基于以上預設,本文采取歷史實證和文本細讀相結合的方法,在諸多關聯、影響文學國別歸屬的因素中,重點從作家國籍、語種選擇和自傳彰顯出的中國認同三個關鍵因素,針對國內一些研究者把近代美國華僑容閎等人歸入美國華裔作家、把其英語自傳文學歸入美國文學的研究思路,進行重新審視和論證,指出他們的中國人身份及其英語自傳文學屬于中國文學的事實。
一? 對近代美國華僑國籍的考證
按照傳統理解,中國文學是指法律身份是中國國籍的作家所創作的文學作品,也就是說,作家只要具有中國國籍,那么,無論他采用何種語言進行創作,書寫、反映何種內容,他的作品都屬于中國文學范疇。《中華人民共和國國籍法》規定:“國籍是指一個個人作為一個特定國家的成員而隸屬于這個國家的一種法律上的身份”,⑥中國圖書館文獻分類法也從原則上規定“文學作品則應依著者的國籍(國家)作為分類的依據”。⑦可見,作家國籍對劃分其文學作品歸屬的作用至關重要。以此原則,我們對近代美國華僑作家容閎、李恩富和李周的國籍狀況進行考證、探討。
容閎曾在自傳中有“作為一名入籍的美國公民……”的“夫子自道”。
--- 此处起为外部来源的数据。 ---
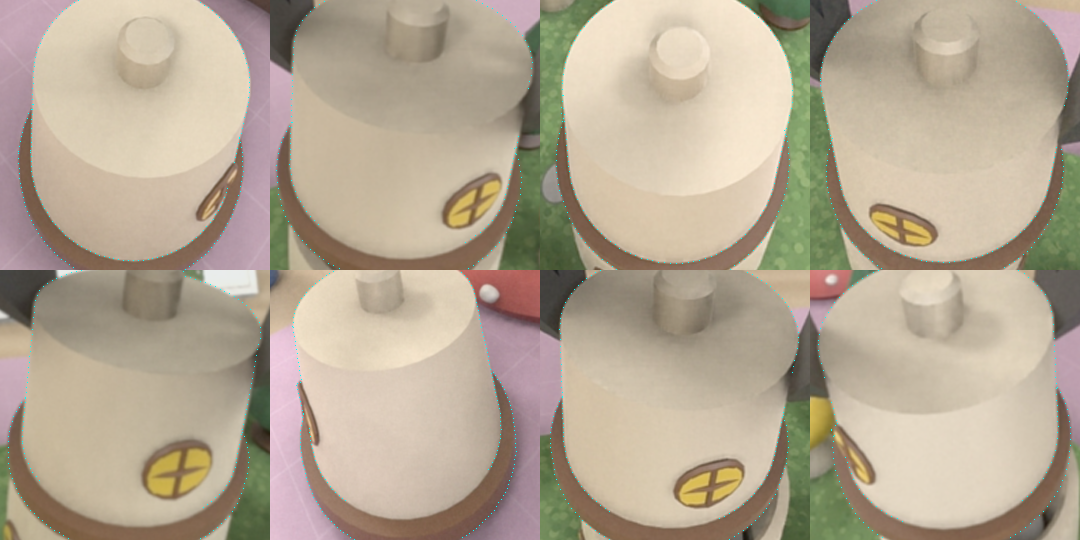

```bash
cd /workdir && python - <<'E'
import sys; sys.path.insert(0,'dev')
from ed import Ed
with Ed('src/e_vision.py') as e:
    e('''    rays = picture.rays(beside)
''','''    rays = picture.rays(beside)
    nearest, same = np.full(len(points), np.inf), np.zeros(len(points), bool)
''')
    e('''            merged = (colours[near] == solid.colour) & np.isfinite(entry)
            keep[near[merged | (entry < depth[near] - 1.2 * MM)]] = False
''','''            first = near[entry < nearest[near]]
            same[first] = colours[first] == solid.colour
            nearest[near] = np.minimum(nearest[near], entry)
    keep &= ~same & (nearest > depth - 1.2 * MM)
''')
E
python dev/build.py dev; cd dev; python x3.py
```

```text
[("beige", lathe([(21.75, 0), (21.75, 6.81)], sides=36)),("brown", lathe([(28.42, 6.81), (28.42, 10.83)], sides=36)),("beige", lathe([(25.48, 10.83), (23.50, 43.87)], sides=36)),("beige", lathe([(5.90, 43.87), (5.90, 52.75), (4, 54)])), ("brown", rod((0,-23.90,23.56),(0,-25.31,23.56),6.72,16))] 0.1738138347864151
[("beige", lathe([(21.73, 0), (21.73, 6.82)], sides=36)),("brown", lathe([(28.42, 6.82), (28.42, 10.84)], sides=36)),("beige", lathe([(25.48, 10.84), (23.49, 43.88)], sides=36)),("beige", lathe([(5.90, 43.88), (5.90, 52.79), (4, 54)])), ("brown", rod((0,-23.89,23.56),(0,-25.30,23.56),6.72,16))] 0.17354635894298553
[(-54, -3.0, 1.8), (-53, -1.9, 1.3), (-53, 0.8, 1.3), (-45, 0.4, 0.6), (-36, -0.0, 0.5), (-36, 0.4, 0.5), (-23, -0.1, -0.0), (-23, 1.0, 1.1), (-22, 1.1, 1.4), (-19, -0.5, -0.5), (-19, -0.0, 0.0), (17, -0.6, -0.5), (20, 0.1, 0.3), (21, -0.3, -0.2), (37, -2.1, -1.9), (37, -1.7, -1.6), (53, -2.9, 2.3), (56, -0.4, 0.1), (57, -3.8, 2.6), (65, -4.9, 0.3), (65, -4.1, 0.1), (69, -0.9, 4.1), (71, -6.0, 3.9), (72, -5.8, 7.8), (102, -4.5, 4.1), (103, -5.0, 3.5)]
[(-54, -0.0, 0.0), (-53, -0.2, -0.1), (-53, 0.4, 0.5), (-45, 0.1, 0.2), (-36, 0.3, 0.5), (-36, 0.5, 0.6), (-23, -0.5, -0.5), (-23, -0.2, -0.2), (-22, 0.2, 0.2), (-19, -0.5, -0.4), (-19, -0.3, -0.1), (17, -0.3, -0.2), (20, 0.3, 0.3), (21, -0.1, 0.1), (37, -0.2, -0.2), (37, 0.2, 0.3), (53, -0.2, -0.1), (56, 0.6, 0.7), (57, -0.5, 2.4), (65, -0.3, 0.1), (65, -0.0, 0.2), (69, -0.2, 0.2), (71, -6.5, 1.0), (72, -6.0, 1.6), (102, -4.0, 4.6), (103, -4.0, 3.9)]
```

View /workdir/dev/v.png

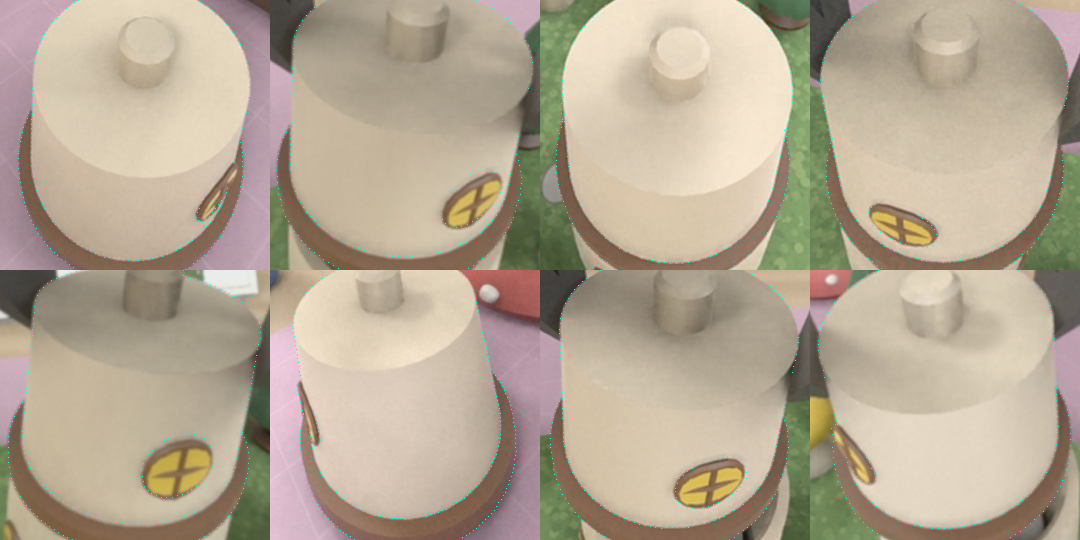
⑧據歷史學家吳相湘先生考證:“紐海芬鎮法院歸化紀錄:一八五二年十月三十日,容閎歸化為美國公民。”還指出“容在香港有無‘國可歸之苦,中國既欲得而置之于死,美國公民權自一八九八年即不被美政府繼續承認”。⑨以上自述和考證,透露出兩點信息:一、1852年,容閎的確加入過美國國籍;二、1898年后,容閎被剝奪美國國籍,不再具有合法的美國國籍,因為“美國政府內部有政策,對這批人(1882年以前入籍的華人)一概不予承認為公民,并剝奪他們的一切公民權利”。⑩由此,自1898年直至1912年容閎在美國哈特福德去世這段時間,其已喪失法定的美國國籍,按照中國傳統“出生地主義”原則,這段時期他應擁有中國國籍。另外,還可以1909年清政府頒布的中國歷史上第一部標準規范的成文國籍法《大清國籍條例》中東方父系血統主義原則,印證容閎的中國人身份:“一、生而父為中國人者。二、生于父死以后,而父死時為中國人者。三、母為中國人而父無可考或無國籍者”,以上三種人“無論何地出生的擁有中國血統者均賦以中國國籍”。?容閎的中國國籍如此,以中國傳統“出生地主義”原則和血統主義原則考察李恩富和李周的國籍狀況,也是如此。李恩富和李周從未在他們的自傳中申明自己加入美國國籍,而且歷史學者至今也從未找到他們加入美國國籍的檔案和記錄。就筆者目前所看到的資料而言,李恩富在美國居住、生活、工作將近50年后,于1927年“葉落歸根”返回中國,并于1937年在廣州去世。對于李周,除了其在美國寫作的自傳文章《一個中國人的生命故事》之外,目前尚未找到更多他的文字作品。據此我們認為,不管李恩富和李周在美國生活多久,根據中國傳統的“出生地主義”原則和《大清國籍條例》所秉持的血統主義原則,兩人的中國人身份從未改變,他們的國籍身份只能是近代時期僑居在美國的中國人。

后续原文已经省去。